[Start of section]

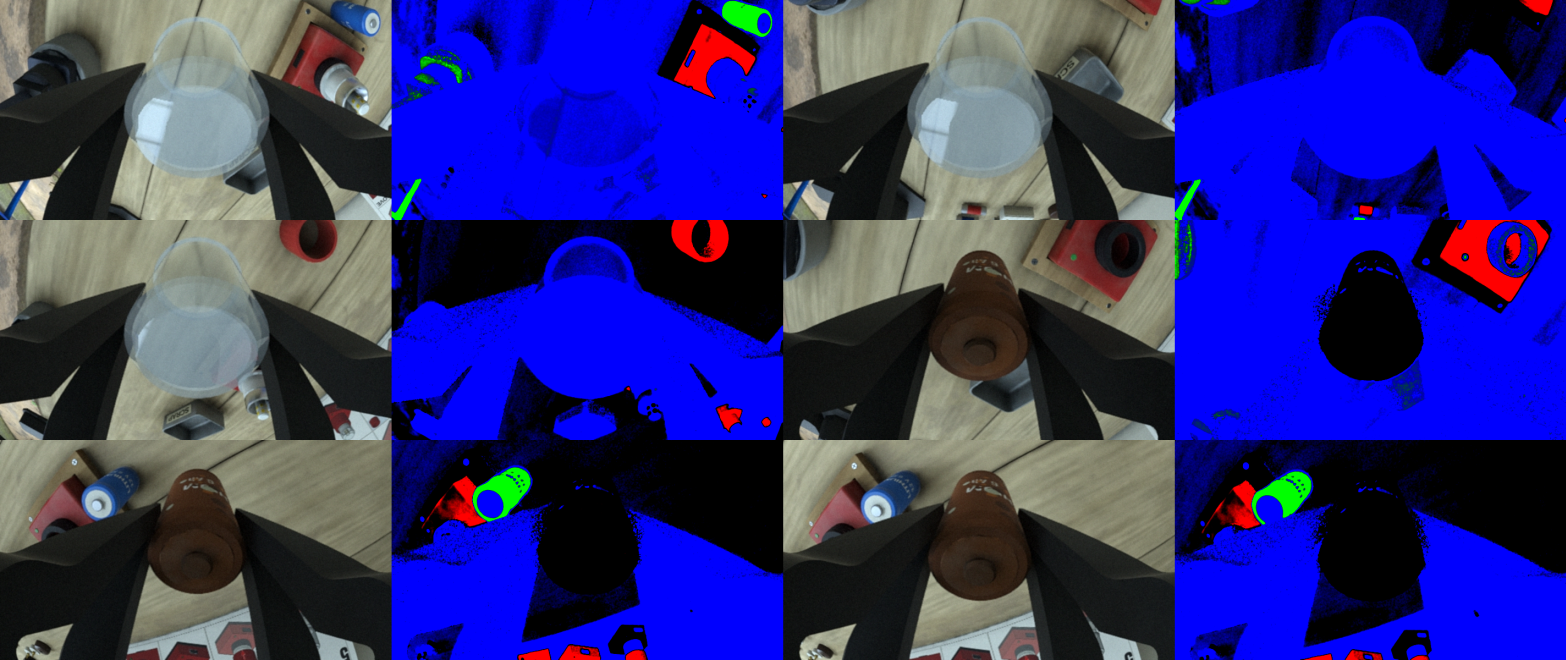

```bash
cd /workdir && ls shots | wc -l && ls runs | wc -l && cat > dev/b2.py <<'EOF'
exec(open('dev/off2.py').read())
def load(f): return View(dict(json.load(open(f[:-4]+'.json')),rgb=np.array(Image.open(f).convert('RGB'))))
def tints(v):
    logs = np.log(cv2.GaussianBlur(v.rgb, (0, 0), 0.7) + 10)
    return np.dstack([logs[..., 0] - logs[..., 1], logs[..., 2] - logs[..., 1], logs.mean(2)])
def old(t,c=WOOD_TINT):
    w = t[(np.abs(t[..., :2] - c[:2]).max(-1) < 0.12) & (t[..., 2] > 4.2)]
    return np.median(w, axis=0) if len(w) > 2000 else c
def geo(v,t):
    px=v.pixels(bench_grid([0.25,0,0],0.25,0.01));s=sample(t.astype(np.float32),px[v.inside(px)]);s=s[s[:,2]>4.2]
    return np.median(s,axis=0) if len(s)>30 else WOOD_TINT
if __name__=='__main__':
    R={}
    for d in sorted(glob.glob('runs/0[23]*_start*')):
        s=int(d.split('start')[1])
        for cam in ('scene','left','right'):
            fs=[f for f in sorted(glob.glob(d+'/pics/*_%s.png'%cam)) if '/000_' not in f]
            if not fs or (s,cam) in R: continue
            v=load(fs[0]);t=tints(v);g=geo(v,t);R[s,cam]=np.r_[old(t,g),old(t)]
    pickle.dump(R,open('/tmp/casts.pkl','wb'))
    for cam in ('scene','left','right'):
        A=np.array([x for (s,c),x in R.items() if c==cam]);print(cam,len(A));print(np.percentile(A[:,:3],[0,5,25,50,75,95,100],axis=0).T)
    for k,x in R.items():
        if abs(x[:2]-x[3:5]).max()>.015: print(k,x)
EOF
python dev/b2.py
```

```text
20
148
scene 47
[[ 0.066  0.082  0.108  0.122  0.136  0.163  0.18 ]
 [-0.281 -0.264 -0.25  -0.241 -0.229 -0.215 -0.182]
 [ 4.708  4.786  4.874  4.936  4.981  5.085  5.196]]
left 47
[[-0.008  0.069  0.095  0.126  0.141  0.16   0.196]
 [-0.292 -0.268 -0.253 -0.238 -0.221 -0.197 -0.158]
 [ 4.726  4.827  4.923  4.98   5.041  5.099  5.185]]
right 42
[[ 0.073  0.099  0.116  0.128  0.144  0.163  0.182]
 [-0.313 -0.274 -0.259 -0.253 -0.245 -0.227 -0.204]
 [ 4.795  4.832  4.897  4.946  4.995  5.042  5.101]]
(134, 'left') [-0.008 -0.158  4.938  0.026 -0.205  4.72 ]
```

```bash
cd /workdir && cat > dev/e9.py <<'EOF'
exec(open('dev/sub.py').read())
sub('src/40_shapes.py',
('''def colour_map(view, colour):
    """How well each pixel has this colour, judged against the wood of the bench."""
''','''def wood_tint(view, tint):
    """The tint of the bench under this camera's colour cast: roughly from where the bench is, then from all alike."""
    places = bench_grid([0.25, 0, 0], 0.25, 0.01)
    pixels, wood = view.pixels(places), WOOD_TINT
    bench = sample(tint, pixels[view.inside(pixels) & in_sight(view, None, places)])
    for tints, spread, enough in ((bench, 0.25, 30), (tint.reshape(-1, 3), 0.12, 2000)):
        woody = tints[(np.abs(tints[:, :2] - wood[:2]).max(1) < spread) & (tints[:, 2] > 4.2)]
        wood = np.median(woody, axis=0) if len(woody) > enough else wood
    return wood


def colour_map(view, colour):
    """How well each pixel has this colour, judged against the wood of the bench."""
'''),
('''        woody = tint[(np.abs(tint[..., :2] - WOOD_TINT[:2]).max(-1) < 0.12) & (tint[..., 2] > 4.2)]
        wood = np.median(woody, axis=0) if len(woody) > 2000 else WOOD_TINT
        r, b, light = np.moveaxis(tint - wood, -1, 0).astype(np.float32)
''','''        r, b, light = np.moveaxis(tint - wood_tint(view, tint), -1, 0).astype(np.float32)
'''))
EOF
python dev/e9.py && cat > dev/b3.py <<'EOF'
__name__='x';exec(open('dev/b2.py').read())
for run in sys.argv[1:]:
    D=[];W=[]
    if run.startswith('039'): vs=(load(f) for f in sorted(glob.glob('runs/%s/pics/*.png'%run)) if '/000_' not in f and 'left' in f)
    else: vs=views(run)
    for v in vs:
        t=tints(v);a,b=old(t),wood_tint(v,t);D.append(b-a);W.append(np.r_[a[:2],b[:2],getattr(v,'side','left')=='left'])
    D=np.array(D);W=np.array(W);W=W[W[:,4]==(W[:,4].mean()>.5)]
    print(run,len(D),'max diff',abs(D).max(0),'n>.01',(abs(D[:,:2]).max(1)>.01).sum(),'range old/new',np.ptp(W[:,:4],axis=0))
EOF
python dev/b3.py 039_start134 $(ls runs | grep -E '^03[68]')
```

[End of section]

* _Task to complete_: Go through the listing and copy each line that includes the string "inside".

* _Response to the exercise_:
    px=v.pixels(bench_grid([0.25,0,0],0.25,0.01));s=sample(t.astype(np.float32),px[v.inside(px)]);s=s[s[:,2]>4.2]
    bench = sample(tint, pixels[view.inside(pixels) & in_sight(view, None, places)])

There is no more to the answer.